Era questa la speranza annunciata anche da Andrea Crisanti in un’intervista a noi rilasciata, durante la quale il virologo sosteneva come l’evoluzione del plasma iperimmune, usato come trattamento di emergenza, fosse proprio l’isolamento della parte attiva del plasma, ovvero gli anticorpi, e la loro riproduzione in laboratorio.
Cosa caratterizza questi anticorpi
I tre isolati ora da Fondazione Toscana Life Sciences e l’Ospedale INMI Spallanzani sono così potenti da poter essere attivi anche in piccole quantità e potrebbero garantire protezione fino a 6 mesi.
“Abbiamo identificato 450 anticorpi in grado di neutralizzare il coronavirus, ma la maggior parte ha un effetto limitato per cui sarebbe necessario, una volta ottenuto il farmaco, ricorrere a dosi altissime per curare i positivi, per via endovenosa – spiega a questo proposito Rino Rappuoli che sta guidando la ricerca in un’intervista rilasciata al Corriere.it e riportata sulla pagina Facebook della Fondazione – Gli anticorpi super potenti (per capirsi, mille volte più della media degli altri) sono in grado di sconfiggere Sars-CoV-2 anche se somministrati in piccole quantità, con una semplice iniezione sottocutanea”.
Cosa accade ora
Come si legge sul sito della Fondazione Toscana Life Sciences, che nel frattempo ha esteso la collaborazione con l’Azienda ospedaliero-universitaria senese, la sequenza di DNA dei tre anticorpi monoclonali umani è stata inviata a un partner svizzero per lo sviluppo delle linee cellulari.
Terminata questa fase, gli anticorpi, grazie all’accordo sottoscritto con il Gruppo Menarini, saranno pronti per l’impianto industriale Biotech di Pomezia. L’obiettivo è di poter avviare entro la fine del 2020 i test clinici sull’uomo, prima su soggetti sani per verificare che non ci siano effetti collaterali importanti, quindi sui malati per confermare l’efficacia.

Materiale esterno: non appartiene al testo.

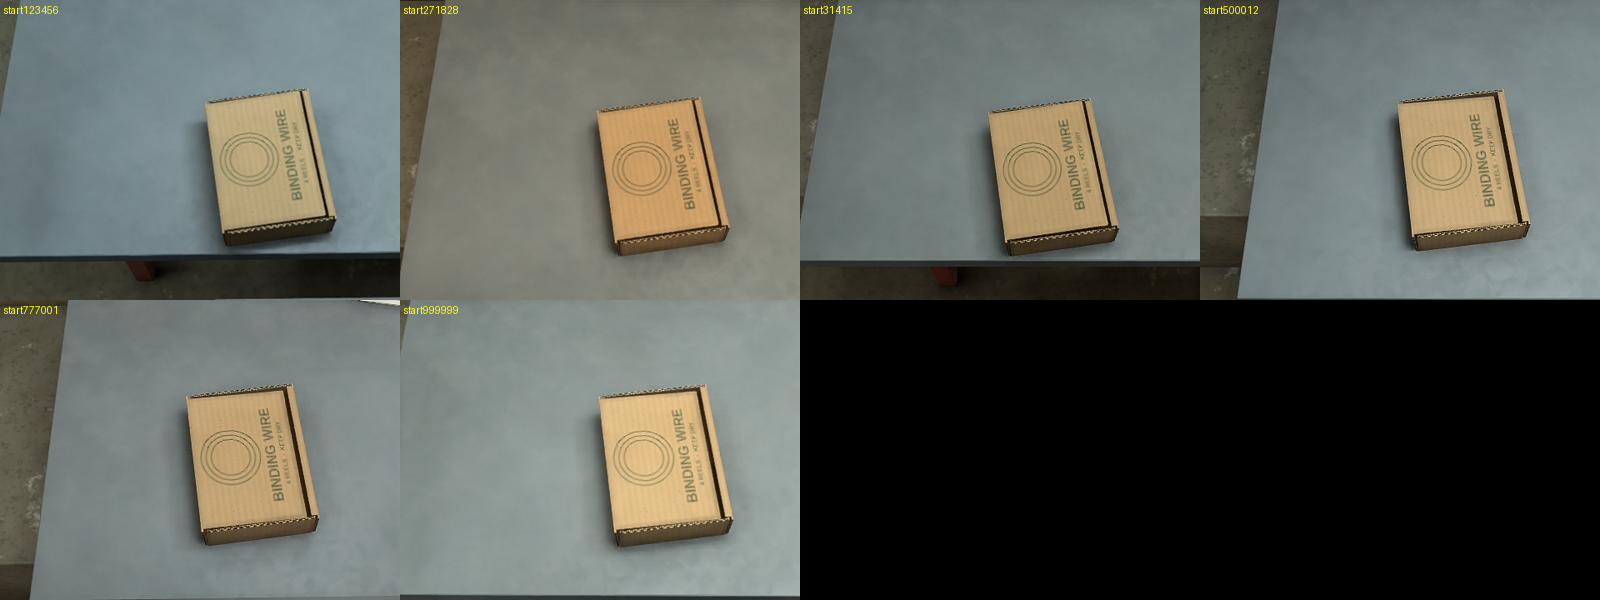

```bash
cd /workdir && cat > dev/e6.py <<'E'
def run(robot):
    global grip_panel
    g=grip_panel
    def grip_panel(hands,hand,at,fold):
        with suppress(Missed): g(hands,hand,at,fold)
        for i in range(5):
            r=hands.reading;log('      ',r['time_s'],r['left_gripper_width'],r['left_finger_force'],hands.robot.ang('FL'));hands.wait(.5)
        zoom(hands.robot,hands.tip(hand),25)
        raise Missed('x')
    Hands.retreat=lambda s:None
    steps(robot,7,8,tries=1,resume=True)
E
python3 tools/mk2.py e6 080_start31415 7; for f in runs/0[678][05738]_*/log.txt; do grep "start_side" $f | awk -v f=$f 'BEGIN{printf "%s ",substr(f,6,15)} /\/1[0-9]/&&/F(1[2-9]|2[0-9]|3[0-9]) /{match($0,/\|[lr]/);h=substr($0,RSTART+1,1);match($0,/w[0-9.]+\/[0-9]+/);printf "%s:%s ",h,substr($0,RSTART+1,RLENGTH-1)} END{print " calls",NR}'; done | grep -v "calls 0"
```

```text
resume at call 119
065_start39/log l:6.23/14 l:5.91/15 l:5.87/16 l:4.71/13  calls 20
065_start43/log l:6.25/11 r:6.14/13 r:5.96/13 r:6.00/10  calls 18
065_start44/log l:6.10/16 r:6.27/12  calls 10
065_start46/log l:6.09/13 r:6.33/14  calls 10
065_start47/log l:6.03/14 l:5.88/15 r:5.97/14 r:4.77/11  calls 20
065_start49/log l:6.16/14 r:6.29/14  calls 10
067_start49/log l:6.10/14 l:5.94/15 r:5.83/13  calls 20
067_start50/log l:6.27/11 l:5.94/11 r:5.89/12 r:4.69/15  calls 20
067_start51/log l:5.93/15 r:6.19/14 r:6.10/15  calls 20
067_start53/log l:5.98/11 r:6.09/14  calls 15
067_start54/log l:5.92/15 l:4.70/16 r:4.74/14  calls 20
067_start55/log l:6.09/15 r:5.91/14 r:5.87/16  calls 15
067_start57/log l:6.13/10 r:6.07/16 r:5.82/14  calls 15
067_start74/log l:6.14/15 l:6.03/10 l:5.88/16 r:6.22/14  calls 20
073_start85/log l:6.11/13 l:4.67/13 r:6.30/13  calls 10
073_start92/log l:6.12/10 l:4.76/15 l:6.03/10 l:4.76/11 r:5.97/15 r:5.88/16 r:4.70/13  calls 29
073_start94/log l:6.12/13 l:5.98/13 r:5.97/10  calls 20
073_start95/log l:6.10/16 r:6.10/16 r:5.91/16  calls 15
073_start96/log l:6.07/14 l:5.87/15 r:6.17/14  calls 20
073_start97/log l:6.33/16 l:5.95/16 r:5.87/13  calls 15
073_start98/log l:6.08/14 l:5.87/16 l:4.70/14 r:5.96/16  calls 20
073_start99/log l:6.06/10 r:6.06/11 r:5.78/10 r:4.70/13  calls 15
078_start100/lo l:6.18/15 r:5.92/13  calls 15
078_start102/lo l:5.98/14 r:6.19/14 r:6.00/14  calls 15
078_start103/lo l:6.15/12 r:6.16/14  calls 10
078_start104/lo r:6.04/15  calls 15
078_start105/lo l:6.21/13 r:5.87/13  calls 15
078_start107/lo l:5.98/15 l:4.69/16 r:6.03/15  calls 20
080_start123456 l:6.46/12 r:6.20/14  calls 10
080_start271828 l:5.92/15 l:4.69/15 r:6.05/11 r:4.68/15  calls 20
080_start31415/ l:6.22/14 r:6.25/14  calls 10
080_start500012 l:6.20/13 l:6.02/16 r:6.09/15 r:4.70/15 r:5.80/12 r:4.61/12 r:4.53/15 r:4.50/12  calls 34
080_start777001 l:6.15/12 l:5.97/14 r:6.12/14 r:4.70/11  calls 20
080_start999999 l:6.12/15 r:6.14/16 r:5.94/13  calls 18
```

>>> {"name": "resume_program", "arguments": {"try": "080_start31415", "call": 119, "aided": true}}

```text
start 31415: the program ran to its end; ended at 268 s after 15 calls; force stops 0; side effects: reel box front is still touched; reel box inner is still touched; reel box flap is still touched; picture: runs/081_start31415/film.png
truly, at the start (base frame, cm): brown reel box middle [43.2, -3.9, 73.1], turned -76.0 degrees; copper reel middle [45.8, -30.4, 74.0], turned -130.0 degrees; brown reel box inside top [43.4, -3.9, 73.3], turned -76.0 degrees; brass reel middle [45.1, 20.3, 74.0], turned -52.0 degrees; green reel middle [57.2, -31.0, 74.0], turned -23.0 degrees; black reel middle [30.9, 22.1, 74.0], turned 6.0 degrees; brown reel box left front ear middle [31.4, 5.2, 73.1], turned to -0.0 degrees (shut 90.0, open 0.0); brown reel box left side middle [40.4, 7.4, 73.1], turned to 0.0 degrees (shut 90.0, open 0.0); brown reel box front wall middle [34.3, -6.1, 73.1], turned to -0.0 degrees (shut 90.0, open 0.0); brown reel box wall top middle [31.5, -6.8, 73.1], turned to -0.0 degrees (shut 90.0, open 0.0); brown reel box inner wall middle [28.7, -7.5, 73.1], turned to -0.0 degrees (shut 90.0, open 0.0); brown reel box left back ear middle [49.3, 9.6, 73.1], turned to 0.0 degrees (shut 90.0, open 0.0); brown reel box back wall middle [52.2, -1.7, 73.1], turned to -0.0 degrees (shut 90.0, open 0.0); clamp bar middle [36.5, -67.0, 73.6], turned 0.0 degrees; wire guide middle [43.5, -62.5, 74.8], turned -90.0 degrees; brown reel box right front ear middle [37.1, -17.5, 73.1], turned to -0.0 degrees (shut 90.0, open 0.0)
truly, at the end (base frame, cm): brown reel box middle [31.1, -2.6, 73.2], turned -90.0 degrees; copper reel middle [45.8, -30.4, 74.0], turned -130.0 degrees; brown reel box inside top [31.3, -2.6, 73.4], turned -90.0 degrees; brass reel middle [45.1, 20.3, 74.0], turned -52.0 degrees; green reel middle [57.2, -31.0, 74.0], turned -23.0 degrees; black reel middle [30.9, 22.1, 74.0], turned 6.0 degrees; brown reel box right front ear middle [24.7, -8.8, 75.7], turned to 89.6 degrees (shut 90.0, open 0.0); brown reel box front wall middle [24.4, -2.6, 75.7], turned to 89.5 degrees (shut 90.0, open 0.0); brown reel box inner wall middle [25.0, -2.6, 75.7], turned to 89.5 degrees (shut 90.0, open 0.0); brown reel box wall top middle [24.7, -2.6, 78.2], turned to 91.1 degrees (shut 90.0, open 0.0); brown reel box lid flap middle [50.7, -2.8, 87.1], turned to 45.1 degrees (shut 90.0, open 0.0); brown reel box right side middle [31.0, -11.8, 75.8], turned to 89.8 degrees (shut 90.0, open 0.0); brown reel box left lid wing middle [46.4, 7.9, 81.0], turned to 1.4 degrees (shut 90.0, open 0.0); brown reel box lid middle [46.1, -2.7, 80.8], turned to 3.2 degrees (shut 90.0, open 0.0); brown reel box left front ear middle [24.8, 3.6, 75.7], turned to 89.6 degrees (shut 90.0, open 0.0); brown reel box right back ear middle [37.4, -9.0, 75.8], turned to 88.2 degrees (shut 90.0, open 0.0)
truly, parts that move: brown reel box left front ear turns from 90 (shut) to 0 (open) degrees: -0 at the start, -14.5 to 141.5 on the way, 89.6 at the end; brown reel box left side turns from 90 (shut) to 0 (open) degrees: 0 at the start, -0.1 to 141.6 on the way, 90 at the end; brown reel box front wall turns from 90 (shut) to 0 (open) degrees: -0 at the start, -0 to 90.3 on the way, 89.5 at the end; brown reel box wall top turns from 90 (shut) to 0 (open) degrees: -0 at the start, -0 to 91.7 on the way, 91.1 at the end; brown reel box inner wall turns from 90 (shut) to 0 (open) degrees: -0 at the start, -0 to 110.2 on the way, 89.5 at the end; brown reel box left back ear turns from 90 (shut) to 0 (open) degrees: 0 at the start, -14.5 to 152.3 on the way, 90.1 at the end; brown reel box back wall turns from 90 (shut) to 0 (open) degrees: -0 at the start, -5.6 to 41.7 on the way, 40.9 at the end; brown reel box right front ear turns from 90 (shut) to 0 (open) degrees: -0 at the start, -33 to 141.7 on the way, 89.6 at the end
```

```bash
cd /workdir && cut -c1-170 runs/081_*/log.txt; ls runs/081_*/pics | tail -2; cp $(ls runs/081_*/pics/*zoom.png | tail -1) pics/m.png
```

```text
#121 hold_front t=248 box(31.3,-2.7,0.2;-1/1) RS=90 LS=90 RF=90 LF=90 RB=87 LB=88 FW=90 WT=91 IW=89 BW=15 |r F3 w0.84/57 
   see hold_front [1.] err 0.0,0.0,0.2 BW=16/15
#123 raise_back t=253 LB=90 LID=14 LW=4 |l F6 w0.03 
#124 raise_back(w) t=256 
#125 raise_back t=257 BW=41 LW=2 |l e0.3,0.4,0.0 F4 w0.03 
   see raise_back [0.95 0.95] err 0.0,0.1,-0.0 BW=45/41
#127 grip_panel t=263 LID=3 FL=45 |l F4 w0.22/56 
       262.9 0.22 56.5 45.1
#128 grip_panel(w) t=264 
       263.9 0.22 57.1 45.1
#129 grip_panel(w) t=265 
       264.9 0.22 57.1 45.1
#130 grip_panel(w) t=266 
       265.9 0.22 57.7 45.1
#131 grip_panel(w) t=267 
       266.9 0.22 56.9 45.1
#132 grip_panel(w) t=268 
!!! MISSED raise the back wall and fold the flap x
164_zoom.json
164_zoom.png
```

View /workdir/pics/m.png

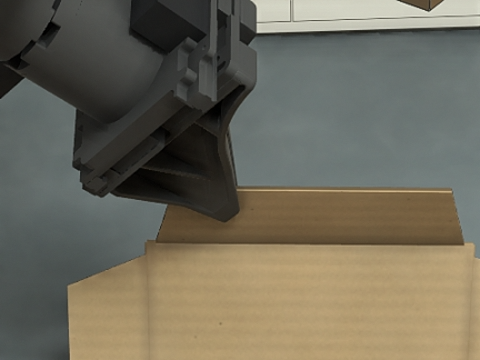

“Uno di questi tre anticorpi è stato il primo identificato come potente – spiega Claudia Sala, Senior Scientist del MAD Lab presso Fondazione Toscana Life Sciences – che si è confermato tale ormai in diversi esperimenti ed è dunque già stato espresso e purificato in laboratorio. Grazie alla sequenza del DNA che codifica per questo anticorpo abbiamo potuto produrlo in vitro e purificarlo, verificando come anche questa versione e una variante “mutata”, cioè migliorata nelle sue proprietà funzionali, mantenga attività neutralizzante nei confronti del virus. Siamo dunque molto ottimisti sul prosieguo dello sviluppo e sulla sicurezza e potenzialità terapeutica”.
Non manca molto per sapere se l’ottimismo e tutti gli sforzi saranno ripagati (non è nemmeno questa l’unica ricerca in questa direzione): entro fine anno potremmo avere i primi risultati sull’uomo.